La stratégie économique du Président, depuis son élection en 2006, est résumée dans son célèbre discours sur "El perro del hortelano". Selon l'expression péruvienne, le chien du maraîcher ne mange rien, mais empêche quand même les autres de manger. Alan Garcia avait donc comparé le Pérou à ce perro del hortelano, assis sur un territoire extrêmement riche mais qu'il se refusait à exploiter et développer. Il s'emploie donc à favoriser l'investissement étranger, le Pérou n'en ayant pas les moyens. Les choses se compliquent lorsque l'on touche à la selva, la jungle amazonienne.
Contrairement à la Bolivie ou au Honduras, par exemple, il n'y a pas d'indiens au Pérou. Du moins, il n'y en a plus. D'une part, parce la plupart de la population est métisse ; d'autre part, parce que sous le gouvernement du général Velasco, le terme d'indio, trop péjoratif, a été abandonné au profit de celui de campesino. Il y a donc dans les Andes une forte population paysanne, mais pas de "population indienne".
Dans la selva, par contre, il reste des "nativos", des tribus amazoniennes, des ethnies assez écartées du développement économique, mais pas complètement de la vie du pays. Leur patrimoine culturel est reconnu, leur organisation relativement respectée. Il y a aussi, et surtout, tous ces Péruviens qui habitent les villes amazoniennes, tout en étant pleinement insérés dans la société. Ce sont surtout eux qui manifestent : il ne faut pas s'attendre à voir des hommes en pagne à demi-nus quand on parle de manifestations "d'Indiens" dans la jungle amazonienne...
Depuis quelques années, on observe au Pérou un mouvement "d'indianisation" de ces populations, vraissemblablement sous l'influence d'ONG nord-américaines qui cherchent à créer une conscience politique et à promouvoir les "droits des peuples indigènes". C'est un combat idéologique, sans doute également un anti-libéralisme par procuration de ces ONG, qui instrumentalisent et déforment de vagues concepts amérindiens (le respect de Mother-Earth et de la nature....) dans toute l'Amérique Latine.
L'année dernière, pour la première fois, les protestations de tribus amazoniennes ont fait reculer le gouvernement.
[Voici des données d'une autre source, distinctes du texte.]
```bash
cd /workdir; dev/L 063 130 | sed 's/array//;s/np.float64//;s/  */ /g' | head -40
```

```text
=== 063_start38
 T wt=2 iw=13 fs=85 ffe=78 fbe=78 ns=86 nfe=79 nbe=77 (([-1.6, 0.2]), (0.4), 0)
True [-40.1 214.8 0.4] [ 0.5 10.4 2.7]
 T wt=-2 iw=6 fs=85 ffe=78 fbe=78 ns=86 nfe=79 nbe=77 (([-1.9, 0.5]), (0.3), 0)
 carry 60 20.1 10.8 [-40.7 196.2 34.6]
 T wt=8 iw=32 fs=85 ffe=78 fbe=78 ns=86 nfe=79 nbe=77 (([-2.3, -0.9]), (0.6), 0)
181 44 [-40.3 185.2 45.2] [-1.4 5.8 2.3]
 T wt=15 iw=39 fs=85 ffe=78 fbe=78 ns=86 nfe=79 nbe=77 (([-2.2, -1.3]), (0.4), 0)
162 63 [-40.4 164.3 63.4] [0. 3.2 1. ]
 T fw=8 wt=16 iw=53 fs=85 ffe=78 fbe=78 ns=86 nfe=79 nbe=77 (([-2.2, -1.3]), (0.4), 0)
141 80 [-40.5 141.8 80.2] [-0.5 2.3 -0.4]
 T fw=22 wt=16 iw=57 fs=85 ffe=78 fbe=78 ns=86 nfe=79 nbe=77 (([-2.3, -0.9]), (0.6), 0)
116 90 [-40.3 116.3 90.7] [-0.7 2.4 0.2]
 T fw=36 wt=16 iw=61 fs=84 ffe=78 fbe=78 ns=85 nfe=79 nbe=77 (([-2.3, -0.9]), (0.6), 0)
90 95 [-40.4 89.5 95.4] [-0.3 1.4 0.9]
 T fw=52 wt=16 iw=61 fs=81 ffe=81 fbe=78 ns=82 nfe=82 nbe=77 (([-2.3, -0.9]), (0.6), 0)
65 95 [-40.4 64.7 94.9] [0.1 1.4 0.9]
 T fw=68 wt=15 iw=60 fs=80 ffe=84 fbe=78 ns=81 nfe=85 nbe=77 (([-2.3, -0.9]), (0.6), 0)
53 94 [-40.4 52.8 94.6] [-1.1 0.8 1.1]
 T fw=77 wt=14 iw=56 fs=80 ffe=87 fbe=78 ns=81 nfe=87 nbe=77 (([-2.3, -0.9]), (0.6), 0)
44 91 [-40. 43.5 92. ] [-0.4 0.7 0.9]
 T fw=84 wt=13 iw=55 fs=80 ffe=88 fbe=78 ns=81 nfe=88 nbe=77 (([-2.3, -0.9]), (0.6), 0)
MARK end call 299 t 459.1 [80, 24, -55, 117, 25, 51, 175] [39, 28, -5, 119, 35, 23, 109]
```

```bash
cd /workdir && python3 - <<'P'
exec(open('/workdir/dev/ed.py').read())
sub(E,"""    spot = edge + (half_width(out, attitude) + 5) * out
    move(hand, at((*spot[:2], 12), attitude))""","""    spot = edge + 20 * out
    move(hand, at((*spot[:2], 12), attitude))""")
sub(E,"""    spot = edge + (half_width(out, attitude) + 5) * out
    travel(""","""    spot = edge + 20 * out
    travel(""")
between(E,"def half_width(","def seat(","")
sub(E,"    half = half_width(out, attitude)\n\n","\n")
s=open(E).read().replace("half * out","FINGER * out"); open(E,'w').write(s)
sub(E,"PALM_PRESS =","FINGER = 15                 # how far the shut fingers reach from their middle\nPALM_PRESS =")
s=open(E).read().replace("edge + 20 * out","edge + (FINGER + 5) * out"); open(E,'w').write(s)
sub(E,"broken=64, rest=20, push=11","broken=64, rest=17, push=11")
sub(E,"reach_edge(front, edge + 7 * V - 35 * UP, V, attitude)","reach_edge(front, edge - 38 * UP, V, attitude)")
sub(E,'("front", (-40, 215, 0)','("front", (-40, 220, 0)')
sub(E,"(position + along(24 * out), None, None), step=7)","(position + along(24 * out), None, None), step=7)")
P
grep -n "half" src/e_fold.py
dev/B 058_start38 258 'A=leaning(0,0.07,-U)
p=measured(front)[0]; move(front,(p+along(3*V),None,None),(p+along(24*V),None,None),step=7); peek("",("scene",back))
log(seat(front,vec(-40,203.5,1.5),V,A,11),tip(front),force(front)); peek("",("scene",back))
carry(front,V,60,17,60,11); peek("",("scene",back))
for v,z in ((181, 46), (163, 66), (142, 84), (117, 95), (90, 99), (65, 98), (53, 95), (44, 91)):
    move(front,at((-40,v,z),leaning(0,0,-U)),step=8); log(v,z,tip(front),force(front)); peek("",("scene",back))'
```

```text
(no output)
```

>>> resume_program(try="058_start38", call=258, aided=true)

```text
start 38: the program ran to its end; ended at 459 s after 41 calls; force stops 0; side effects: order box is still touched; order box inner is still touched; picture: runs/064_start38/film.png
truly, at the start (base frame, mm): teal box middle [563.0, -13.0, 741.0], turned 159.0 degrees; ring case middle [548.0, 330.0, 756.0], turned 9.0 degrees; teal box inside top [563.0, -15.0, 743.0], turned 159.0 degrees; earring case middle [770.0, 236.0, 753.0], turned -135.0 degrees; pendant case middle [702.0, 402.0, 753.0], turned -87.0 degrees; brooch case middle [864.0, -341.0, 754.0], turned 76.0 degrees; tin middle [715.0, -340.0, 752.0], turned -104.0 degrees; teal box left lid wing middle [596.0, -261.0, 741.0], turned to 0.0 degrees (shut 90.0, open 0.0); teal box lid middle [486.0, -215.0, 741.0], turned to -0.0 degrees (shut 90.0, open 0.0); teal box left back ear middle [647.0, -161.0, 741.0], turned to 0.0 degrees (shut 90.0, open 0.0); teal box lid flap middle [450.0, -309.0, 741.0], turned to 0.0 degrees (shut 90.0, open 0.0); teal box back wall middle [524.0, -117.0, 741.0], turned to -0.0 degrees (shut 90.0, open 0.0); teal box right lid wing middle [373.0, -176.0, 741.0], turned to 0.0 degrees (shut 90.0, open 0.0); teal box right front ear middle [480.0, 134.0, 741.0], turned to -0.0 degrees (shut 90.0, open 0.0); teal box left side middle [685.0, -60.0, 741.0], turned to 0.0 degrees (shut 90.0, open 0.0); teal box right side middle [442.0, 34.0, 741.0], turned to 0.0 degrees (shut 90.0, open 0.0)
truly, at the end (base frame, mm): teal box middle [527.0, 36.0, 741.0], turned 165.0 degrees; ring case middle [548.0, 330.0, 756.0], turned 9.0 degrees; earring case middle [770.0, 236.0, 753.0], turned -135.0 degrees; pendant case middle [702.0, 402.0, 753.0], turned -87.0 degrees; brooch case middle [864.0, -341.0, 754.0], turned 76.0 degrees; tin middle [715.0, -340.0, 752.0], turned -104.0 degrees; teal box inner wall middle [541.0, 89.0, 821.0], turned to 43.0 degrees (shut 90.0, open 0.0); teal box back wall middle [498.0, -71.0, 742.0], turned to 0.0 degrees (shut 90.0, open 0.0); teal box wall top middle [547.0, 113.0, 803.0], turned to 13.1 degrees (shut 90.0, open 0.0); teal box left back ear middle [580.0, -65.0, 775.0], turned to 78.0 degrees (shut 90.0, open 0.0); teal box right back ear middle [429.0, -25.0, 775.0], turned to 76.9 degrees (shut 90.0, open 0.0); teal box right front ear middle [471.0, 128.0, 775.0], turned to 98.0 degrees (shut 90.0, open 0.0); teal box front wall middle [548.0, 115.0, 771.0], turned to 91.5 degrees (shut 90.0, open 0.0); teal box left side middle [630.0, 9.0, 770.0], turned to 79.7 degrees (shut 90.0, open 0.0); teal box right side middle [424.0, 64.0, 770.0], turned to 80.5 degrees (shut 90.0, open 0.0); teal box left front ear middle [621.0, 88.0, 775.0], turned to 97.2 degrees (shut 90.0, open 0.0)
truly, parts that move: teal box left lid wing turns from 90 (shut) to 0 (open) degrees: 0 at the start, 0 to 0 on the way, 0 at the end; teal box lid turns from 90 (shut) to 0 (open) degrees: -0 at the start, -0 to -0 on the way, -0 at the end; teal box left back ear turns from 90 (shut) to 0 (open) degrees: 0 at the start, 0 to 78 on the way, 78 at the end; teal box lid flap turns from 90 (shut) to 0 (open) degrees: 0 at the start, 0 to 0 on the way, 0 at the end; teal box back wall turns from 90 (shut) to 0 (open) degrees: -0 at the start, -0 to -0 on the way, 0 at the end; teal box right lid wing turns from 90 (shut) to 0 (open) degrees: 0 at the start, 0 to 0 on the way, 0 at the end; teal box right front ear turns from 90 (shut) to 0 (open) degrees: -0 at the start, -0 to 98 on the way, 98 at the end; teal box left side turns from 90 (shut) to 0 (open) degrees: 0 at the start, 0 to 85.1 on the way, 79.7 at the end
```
Il semble que cette fois-ci, il y ait à la clé des ressources pétrolières récemment découvertes. Pour justifier le développement économique, le Président Garcia en revient aux vieilles attaques politiques : il dénonce les méthodes "terroristes", les attaques qui s'inscrivent dans le cadre d'un "complot contre la démocratie", et qui rappellent les années du Sentier Lumineux... Comme d'habitude.
Mais cette fois-ci, l'affaire a l'air sérieuse et les conflits, rudes. Ce qui pourrait provoquer du grabuge politique.



5 comentarios:
Je ne suis pas sure que tout soit toujours aussi instrumentalisé que tu le dis...
Pas forcément dans ce cas-là, mais on observe quand même, en général, une instrumentalisation des expressions identitaires depuis plusieurs années... avec des reconstructions bidon autour de "l'identité moche", de la Pachamama ou autres.
Les "mouvements indiens", c'est assez nouveau au Pérou. Et c'est bien différent de l'indigénisme des années 1920.
tu te relis parfois françois :) je comprend rien à ce que tu as écris :D
vas pas au pérou c'est dangereux ...
C'est regrettable que des gens de l'extérieur, souvent venus faire du profit, instrumentalisent des mouvements aussi justes et en arrivent à les discréditer.
Hum, petit conseil de lecture pour dissiper les malentendus :
- je voulais parler ici de l'influence nord-américaine dans le processus de "ré-indianisation" au Pérou, très récent dans ce pays ; il y a des travaux de Carmen Salazar-Soler (ethnologue au CNRS) sur la question.
- cette influence peut entraîner une "instrumentalisation" de concepts et de la construction identitaire ;
- ça ne signifie pas que les événements actuels soient instrumentalisés politiquement de l'extérieur... j'ai juste profité de l'actualité pour évoquer le sujet.